Recently, I ran out of mobile data on my phone, and I was forced to browse at a significantly reduced speed. It was so slow that it was practically unusable, except for messaging apps. So, I developed a platform in the form of a search engine that allows browsing and accessing information while exchanging a negligible amount of data. This way, even with very slow or unstable connections, it became possible to search something on Google and read content. It can be useful as an emergency search engine. However, I must mention that the project is still in the proof-of-concept stage and has many bugs. Nonetheless, it has already enabled me to browse and search for information several times. I would be curious to hear your feedback, and I would be glad if it proves useful to someone other than myself! Additionally, it’s worth mentioning that the visited pages are also accessible offline.
Cool project! I’m always on the lookout for more search services. It works without Javascript, which is great! It’s very clean and focused.
The Search Engine Result Pages (SERPs) for Google are embarrassingly large. Here’s a comparison from Kagi: https://help.kagi.com/kagi/search-details/search-speed.html
It’s a little surprising that Duckduckgo’s SERPs are even bigger…
I know of a few others that fit this use case, if anyone’s interested.

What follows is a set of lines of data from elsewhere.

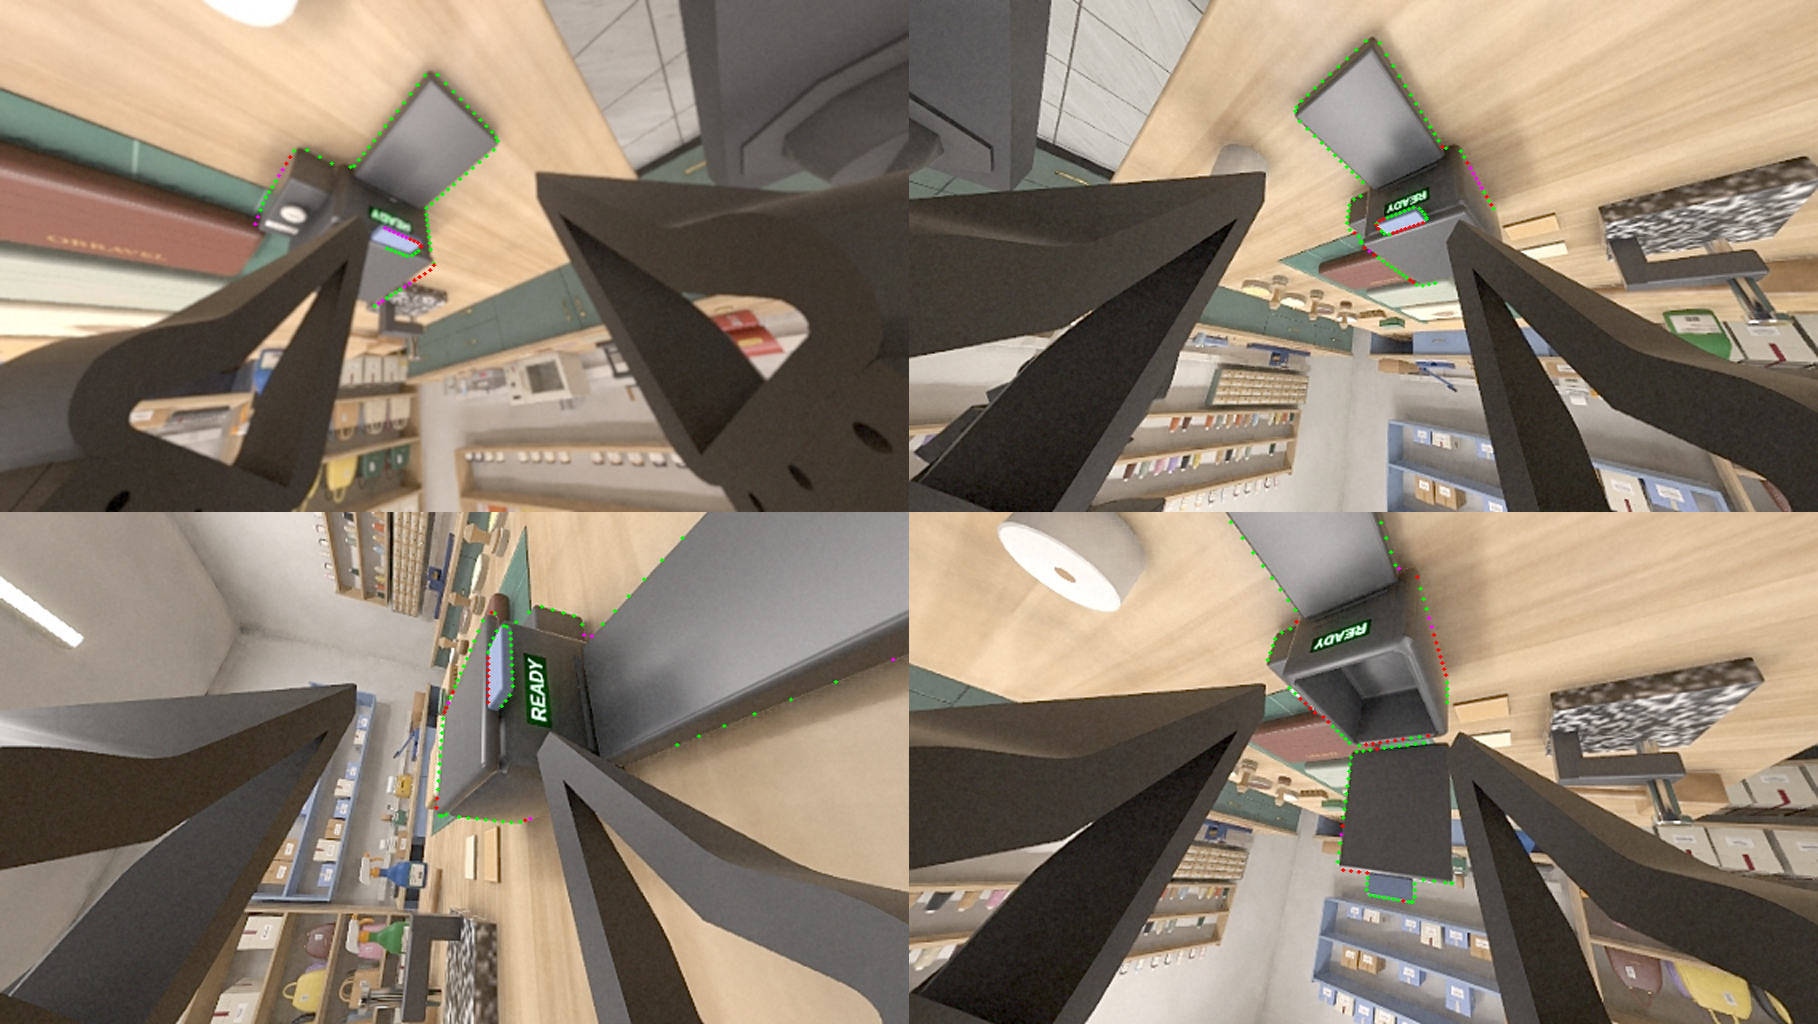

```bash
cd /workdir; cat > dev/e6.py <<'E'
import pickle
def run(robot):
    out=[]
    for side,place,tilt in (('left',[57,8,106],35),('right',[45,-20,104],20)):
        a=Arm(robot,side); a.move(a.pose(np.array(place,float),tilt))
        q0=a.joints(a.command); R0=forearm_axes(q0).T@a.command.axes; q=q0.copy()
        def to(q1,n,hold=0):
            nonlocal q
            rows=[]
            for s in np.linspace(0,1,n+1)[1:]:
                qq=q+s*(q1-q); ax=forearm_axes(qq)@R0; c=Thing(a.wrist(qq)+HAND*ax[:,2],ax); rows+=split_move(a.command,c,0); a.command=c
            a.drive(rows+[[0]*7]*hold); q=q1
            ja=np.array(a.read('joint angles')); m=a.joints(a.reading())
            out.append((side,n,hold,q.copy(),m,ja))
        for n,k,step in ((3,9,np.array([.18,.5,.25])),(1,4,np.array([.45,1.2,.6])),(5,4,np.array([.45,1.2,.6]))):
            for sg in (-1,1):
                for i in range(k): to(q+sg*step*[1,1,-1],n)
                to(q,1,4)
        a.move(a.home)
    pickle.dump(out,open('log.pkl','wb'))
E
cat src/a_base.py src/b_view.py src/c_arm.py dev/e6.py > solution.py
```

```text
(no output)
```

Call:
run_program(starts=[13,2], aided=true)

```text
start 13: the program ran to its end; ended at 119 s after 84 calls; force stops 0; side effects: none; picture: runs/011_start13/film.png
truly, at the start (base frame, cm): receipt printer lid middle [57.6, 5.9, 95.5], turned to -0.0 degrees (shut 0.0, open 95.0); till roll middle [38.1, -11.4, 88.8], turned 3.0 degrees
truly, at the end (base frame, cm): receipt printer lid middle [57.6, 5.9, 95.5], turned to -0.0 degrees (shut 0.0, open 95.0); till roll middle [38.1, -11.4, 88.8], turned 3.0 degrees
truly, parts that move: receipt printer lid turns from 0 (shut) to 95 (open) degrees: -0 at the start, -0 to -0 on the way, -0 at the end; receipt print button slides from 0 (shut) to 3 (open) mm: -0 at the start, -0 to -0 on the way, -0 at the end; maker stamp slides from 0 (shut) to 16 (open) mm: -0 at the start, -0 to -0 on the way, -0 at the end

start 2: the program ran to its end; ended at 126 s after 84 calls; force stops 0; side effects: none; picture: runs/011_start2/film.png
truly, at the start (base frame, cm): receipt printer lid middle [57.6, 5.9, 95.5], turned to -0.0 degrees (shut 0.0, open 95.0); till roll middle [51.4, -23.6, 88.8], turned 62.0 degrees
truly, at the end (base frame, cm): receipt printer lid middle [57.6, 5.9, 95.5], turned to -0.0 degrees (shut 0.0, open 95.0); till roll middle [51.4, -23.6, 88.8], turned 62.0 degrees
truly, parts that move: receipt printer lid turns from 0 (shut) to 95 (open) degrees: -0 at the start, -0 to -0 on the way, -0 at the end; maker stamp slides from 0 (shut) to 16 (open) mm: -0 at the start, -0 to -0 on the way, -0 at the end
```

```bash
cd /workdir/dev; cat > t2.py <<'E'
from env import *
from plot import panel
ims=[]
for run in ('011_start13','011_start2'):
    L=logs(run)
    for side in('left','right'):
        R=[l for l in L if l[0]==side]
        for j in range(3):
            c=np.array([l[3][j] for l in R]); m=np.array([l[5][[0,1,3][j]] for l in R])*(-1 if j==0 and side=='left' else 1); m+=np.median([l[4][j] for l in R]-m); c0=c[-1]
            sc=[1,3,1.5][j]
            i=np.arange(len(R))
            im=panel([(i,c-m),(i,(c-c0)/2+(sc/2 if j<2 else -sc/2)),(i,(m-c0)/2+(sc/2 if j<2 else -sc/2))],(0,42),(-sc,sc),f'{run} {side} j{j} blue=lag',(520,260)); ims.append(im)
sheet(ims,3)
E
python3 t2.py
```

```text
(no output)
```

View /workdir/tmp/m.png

The cool thing about Kagi is that their interface works entirely without Javascript. Kagi is a meta-search engine with results from Google, Bing, and its own indexes, and I think it has some of the best results (paid search though). Mojeek is another search engine (uses its own index) that is accessible without Javascript.
Another cool, fast search engine with its own index (though smaller) is Marginalia: https://search.marginalia.nu/
This one is free software, and you can view the sources here: https://git.marginalia.nu/marginalia/marginalia.nu
Such a cool project :D
Very interesting! Thank you for sharing your project!!
However, in terms of some of the benefits you mention in the “motivations”, bandwidth, energy efficiency and CO2 might weak points: after all your server (backend) stays on 24/7 and it does all the heavy lifting anyway, doesn’t it? So you are not really saving bandwidth/energy/CO2… (unless - of course - you cache in “time” and “space” and reuse the search results for queries of yours and of other users).
Yes, I didn’t research this extensively… it was more of a hunch. :D Yes, certainly, I simply thought that if you minimize phone usage, it would result in a longer battery life and fewer charging cycles, which in turn would reduce CO2 emissions… but I admit it’s a bit of a stretch. :D
In a similar spirit, there used to be an app called SMSmart that can proxy your phone’s internet connection through a vpn tunnel over… SMS! So if you don’t have any internet connection but has unlimited sms plan, you could still access the internet, slowly. I bet your webapp would pair very well with this.